Re: Шо там у *****ов?
Ядерная трагедия города Горький в 1970 году
Из комментов
Отец мне рассказывал как черпали воду лопатами,как собирали документы в зараженном цеху.Первое время спецодежду никто не выдавал.Спецовку носил домой стирать.представляю сколько заразы растащили по району.Тоже говорил ,что моряков сразу всех увезли и ликвидацией последствия аварии занимались работяги.
Первая группа добровольцев состояла из 18 человек.
В первый раз, 23 января, они должны были зайти в цех и показать тем самым отсутствие страха перед радиацией. Это были люди, которым доверяли, за которыми пойдут остальные. В число этих восемнадцати входил и Александр Зайцев.
Никто точно не знал, что происходит внутри К-320. Даже академик Александров не давал гарантии, что реактор не “бабахнет”…
— Когда вошли, поразила мертвая тишина, непривычная для цеха, — делится с “НР” воспоминаниями Александр Зайцев. — А еще мы почувствовали противный запах. Все прекрасно знали, что радиация запаха не имеет, но пахло какой-то мертвечиной. Все мы, кстати, были в масках из защитной ткани Петрянова. И те из нас, кто курил, не выдержали. Они сняли маски и закурили. Некурящих было трое, в том числе и я. Все, кто тогда закурил, в скором времени умерли. Ведь они надышались смертельной радиактивной пыли. В живых нас осталось только трое.
Стакан спирта — и вперед
А потом началась ликвидация. Люди работали круглосуточно, в три смены. Время “разового” пребывания работника в опасной зоне составляло примерно четыре часа. Перед выходом каждому наливали стакан спирта — эту защитную меру прописал академик Александров.
Или квартира, или “волчий билет”
Почему же работники завода, в том числе и женщины, соглашались на такую “уборку”?
Дело в том, что ликвидаторам были положены особые льготы. За столь опасный труд некоторым давали квартиру. Все получали существенную прибавку к зарплате. Например, нашему собеседнику за каждый выход на аварийные работы давали по 50 рублей — при том, что зарплата у него была 185 рублей плюс премии.

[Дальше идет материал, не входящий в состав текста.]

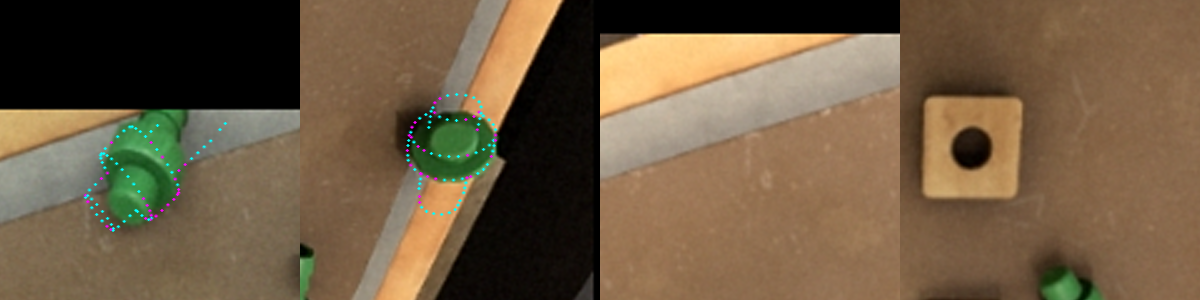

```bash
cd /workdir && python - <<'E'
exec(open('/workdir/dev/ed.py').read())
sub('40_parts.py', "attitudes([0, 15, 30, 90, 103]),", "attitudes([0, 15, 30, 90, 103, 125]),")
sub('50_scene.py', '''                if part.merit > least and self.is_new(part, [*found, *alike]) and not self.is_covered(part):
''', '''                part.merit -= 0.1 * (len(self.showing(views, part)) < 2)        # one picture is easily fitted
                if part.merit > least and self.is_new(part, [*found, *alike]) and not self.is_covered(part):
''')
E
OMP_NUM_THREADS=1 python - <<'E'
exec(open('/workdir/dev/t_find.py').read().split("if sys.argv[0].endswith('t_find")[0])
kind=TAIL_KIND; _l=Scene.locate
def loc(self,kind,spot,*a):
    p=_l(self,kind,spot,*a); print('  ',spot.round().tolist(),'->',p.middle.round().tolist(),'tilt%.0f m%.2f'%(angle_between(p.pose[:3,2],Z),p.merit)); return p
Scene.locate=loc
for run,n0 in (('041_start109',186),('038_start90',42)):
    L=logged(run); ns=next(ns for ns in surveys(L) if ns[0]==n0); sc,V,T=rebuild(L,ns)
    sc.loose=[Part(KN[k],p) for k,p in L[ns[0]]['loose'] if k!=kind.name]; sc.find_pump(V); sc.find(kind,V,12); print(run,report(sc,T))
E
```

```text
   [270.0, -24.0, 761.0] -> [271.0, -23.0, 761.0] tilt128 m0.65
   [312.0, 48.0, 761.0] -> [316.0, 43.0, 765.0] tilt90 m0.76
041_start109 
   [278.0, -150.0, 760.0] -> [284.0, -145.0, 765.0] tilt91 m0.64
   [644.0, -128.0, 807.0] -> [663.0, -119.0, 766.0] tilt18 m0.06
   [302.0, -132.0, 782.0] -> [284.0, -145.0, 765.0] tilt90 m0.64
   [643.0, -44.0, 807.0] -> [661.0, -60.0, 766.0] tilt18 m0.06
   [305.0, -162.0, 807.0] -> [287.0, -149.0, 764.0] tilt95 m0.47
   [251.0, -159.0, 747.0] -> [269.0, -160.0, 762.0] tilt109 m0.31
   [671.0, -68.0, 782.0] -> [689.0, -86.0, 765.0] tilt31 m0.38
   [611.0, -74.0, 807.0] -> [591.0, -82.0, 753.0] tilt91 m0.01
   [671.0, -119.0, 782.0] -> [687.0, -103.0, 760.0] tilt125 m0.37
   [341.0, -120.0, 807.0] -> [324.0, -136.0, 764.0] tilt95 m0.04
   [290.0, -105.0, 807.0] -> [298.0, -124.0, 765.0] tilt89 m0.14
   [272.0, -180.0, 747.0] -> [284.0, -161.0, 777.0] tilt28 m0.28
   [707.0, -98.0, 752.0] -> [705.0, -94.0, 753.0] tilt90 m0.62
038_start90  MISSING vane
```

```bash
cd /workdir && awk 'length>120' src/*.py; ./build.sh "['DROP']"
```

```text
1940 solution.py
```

Кроме того, для ликвидаторов на “Красном Сормове” было организовано лечебно-профилактическое питание, кормили на убой.
Поэтому даже те, кто знал о последствиях радиации, соглашались. Но были и те, кто не знал…
— Был ведь еще и патриотический момент, — вспоминает наш собеседник. — Время тогда было такое. Многие не за квартиру работали, они просто не могли поступить иначе. А еще взаимное доверие играло большую роль. Ведь в той первой партии из 18 человек все были мои друзья. Например, Василий Третьяков — герой Отечественной войны, он один в свое время потушил пожар на дизельной лодке. Как я мог его бросить? Как бы я им всем в глаза смотрел, если бы отказался?
Примерно так же повел себя и директор “Красного Сормова” Михаил Юрьев, который вошел в аварийный цех еще 20 января. Когда его попытались остановить, он сказал:
— Если я не пойду, кто тогда вообще пойдет?
Работников, которые отказывались “убираться” в аварийном цехе, исключали из партии и увольняли с завода. Причем с “волчьим билетом”, то есть они не могли устроиться на другое предприятие. Несмотря на столь суровые меры, в 70-м году произошел массовый отток рабочих из “Красного Сормова”. Ведь люди, побывавшие в цехе, начинали серьезно болеть и умирали. Это невозможно было скрыть от заводчан.